ENTRE O SONHO E A REALIDADE
Por Joaquim A. Rocha
CORDEIRO, Ricardo (Silvestre). Filho de Ricardo
Esteves Cordeiro, gerente da filial em Penso, Melgaço, dos Grandes Armazéns
Marcelino Ilídio Pereira & C.ª – Irmão -, com sede em Lisboa, e de Felismina,
ou Felisménia, Gonçalves, proprietária, moradores no lugar de Paranhão. Neto
paterno de João Esteves Cordeiro e de Rosa Lourenço; neto materno de José
Gonçalves e de Rosa Maria Exposta. Nasceu em Penso, Melgaço, a 16/11/1904 e foi
batizado na igreja católica a 20 desse mês e ano. Padrinhos: António Manuel
Fernandes e sua mulher, Maria Rosa Garcia, proprietários, moradores no lugar de
Bairro Grande. // A 2/7/1914 fez exame do 1.º grau na escola Conde de Ferreira,
Vila, obtendo um «ótimo» (Correio de Melgaço n.º
106, de 7/7/1914).
// Foi novo para Lisboa, onde trabalhou como empregado de escritório nos
referidos Armazéns (ver
Notícias de Melgaço n.º 215, de 3/12/1933). // Colaborava regularmente nos jornais
“Notícias de Melgaço” e “Terra Minhota”, este último de Monção. // Morreu tuberculoso,
na capital do país, a 26/10/1935, com apenas trinta e um anos de idade (Notícias de Melgaço n.º
290, de 10/11/1935).
// Creio que se tivesse estudado mais, se vivesse mais tempo, e com saúde,
teria sido um escritor razoável. Talento não lhe faltava; porém, as três parcas
decidiram encurtar-lhe a vida, e só elas é que têm esse poder. Nós, os simples
mortais, nada podemos fazer contra os deuses. A pequena história que a seguir
vai ler, caro leitor, é semelhante a tantas outras. O jovem apaixona-se, ela
julga estar pelo beicinho, mas descobre que afinal a sua paixão não é bastante
forte para assumir um compromisso que pode durar uma vida. Age com rapidez,
para não se arrepender mais tarde. Ele sofrerá, é certo, mas como é novo
depressa arranjará outra namorada, esquecendo aquela. // O local onde se
encontraram pela primeira vez parece ser nas Termas do Peso, Melgaço. Todos os
anos os hotéis: Ranhada, Rocha, Figueiroa, Boavista, etc., se enchiam de
hóspedes; os doentes iam tratar-se da diabetes com a água mineral milagrosa. Alguns
melhoravam, e daí a fama que essas águas tiveram em Portugal e não só.

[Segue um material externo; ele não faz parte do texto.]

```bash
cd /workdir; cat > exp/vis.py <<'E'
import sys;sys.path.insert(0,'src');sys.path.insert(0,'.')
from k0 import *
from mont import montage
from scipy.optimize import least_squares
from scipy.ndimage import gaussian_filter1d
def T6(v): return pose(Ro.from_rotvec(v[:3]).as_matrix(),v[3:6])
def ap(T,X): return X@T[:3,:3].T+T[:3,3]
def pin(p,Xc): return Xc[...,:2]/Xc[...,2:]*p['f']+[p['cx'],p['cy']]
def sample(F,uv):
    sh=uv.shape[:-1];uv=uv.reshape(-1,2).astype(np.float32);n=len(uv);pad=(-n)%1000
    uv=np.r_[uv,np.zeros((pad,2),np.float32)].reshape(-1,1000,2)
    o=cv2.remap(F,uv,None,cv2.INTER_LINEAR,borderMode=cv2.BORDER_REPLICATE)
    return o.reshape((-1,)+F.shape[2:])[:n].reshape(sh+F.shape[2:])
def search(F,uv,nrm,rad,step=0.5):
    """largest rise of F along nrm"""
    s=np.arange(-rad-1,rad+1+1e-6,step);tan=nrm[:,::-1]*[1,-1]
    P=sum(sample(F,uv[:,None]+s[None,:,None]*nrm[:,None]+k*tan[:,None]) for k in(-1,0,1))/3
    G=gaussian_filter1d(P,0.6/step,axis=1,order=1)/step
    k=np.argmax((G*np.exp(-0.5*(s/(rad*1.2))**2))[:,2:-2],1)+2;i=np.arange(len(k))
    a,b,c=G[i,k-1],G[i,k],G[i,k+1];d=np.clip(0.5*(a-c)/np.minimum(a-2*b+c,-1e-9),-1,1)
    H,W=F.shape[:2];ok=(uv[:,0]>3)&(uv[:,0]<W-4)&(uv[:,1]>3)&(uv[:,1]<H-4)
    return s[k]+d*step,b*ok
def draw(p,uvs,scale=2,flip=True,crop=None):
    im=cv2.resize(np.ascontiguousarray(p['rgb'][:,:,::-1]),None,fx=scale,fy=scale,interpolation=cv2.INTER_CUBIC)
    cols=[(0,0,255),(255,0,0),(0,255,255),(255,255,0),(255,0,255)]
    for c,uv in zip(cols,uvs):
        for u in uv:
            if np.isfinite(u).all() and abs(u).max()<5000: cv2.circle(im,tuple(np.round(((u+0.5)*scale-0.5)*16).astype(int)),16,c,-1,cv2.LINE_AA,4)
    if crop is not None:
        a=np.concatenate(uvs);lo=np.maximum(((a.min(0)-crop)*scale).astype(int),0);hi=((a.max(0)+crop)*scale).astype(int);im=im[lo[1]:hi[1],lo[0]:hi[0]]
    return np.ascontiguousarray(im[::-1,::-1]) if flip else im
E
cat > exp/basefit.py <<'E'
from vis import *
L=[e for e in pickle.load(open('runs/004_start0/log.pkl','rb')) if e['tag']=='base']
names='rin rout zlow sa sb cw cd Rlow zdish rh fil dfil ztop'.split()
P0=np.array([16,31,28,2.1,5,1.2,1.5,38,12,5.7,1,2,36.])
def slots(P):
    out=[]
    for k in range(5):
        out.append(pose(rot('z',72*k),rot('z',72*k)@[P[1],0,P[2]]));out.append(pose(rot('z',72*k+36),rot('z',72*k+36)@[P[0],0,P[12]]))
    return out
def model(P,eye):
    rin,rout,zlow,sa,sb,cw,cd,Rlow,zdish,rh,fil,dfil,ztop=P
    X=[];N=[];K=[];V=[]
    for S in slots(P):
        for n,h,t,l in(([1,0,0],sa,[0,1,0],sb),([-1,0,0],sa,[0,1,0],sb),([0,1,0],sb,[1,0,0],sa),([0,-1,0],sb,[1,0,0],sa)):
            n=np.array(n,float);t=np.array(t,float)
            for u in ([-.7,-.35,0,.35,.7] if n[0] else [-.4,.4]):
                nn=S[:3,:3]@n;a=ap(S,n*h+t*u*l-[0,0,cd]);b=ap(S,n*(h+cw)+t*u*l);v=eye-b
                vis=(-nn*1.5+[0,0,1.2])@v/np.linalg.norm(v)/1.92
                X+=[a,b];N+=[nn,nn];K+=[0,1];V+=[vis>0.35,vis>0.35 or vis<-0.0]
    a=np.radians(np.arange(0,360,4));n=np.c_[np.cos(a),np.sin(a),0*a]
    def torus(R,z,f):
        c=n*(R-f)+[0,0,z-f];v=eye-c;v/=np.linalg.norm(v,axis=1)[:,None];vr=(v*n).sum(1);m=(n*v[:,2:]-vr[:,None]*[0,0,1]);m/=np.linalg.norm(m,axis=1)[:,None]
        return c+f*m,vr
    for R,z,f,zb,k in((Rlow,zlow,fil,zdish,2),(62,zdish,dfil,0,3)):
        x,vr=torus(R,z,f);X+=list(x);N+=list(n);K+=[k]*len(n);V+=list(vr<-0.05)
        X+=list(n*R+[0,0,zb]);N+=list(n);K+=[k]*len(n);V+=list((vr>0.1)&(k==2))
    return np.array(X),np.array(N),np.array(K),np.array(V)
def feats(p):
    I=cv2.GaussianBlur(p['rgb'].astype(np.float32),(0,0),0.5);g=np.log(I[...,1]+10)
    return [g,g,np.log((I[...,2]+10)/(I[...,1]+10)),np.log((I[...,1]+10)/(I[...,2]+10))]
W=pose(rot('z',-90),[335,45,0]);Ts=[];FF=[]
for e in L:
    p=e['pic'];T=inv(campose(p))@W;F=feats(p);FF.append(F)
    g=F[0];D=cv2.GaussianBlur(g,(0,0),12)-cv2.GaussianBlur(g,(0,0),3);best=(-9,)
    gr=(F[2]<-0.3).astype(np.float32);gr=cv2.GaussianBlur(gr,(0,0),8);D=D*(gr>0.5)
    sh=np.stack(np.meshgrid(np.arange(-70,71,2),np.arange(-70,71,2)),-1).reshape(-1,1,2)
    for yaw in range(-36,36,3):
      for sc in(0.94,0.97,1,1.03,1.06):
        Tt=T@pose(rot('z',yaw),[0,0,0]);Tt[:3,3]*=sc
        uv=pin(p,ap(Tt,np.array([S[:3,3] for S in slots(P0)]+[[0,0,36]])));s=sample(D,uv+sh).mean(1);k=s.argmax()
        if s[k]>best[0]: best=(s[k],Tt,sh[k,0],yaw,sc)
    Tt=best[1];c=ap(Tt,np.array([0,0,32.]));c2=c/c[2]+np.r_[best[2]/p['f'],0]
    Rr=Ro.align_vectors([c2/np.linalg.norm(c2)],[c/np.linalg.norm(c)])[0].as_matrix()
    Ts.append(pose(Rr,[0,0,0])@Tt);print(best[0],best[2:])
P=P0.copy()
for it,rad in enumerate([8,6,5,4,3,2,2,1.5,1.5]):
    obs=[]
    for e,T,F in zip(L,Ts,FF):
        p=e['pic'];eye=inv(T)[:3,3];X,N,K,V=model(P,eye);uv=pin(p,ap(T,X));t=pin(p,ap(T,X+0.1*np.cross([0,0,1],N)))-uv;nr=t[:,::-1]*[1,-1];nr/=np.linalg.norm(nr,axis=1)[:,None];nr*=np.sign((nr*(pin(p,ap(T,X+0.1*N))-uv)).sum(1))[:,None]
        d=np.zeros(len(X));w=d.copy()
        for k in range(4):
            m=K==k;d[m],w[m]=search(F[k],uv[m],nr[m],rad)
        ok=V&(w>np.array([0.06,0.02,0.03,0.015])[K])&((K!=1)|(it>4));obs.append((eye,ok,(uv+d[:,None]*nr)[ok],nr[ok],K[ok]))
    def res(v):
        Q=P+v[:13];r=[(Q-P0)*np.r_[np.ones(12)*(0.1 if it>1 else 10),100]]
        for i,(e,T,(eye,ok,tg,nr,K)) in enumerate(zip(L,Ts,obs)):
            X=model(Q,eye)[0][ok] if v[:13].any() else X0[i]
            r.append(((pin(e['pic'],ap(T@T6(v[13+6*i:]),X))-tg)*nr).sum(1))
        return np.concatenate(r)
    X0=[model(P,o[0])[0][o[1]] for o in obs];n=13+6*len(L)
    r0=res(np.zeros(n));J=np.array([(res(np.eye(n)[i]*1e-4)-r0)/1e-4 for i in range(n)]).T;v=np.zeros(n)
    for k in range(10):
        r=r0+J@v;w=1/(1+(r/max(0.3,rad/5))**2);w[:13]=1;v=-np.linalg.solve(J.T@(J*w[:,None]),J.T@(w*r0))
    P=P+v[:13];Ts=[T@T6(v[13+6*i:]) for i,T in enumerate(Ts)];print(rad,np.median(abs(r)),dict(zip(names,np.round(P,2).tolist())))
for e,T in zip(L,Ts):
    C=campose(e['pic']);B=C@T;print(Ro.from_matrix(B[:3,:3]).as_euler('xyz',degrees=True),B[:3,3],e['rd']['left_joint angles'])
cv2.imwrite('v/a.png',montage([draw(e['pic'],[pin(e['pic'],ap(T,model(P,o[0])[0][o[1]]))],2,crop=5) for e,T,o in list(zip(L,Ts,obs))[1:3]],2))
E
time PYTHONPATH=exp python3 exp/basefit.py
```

Na
década de sessenta do século vinte, devido em parte à guerra colonial, os
jovens fugiram, ou emigraram, para França, Alemanha, Suíça, etc., e as termas
de Melgaço foram morrendo pouco a pouco, devido à falta de pessoal e à idade
dos proprietários dos hotéis. // Existe também a hipótese de estarmos perante
um conto ficcional, uma pequena história de amor falhada. A realidade e a
ficção por vezes confundem-se. Vamos então conhecer o interessante texto. Lê-se
no Notícias de Melgaço n.º 3, de 3/3/1929:
«O DESTINO CRUEL. O mês de Julho tinha-se vestido de galas para
começar a receber os filhos da terra, e também os forasteiros que nesta quadra
ali vão descansar às vezes, de alguns anos de trabalhos. Pelos campos, e pelos
montes, a verdura, em um matiz variado, deleitava-nos o olhar, em uma
contemplação de êxtase. Toda aquela policromia de cores e tons esquisitos fazia
nascer nos nossos corações – ainda nos mais insensíveis – ilusões que se
arreigam ao espírito e que nos tornam a vida imaginária e linda. Os dias
esplêndidos de verão, abundantes de sol, corriam velozes, numa atmosfera cor de
esperança, muito deslumbrante a desaparecer no azul do infinito. Ao desabrochar
desta apoteose variegada de tons e de deleites, olhando as belezas naturais da
minha terra, principiavam a chegar alguns rapazes para férias. Por um dia de
calmaria insuportável fui surpreendido com o abraço de um amigo, que veio a ser
depois um companheiro de folguedos e inseparável nalgumas regiões para que
fomos convidados. E como destas pequenas festas nascem sempre inclinações e
simpatias particulares, o meu amigo confessou sentir o coração desassossegado,
sintoma seguro de que distinguia uma menina xis que também não se mostrava
indiferente. Organizaram-se passeios, que se realizaram, e o parzinho notava-se
quase pela ingenuidade do conjunto, naqueles rápidos e breves divertimentos.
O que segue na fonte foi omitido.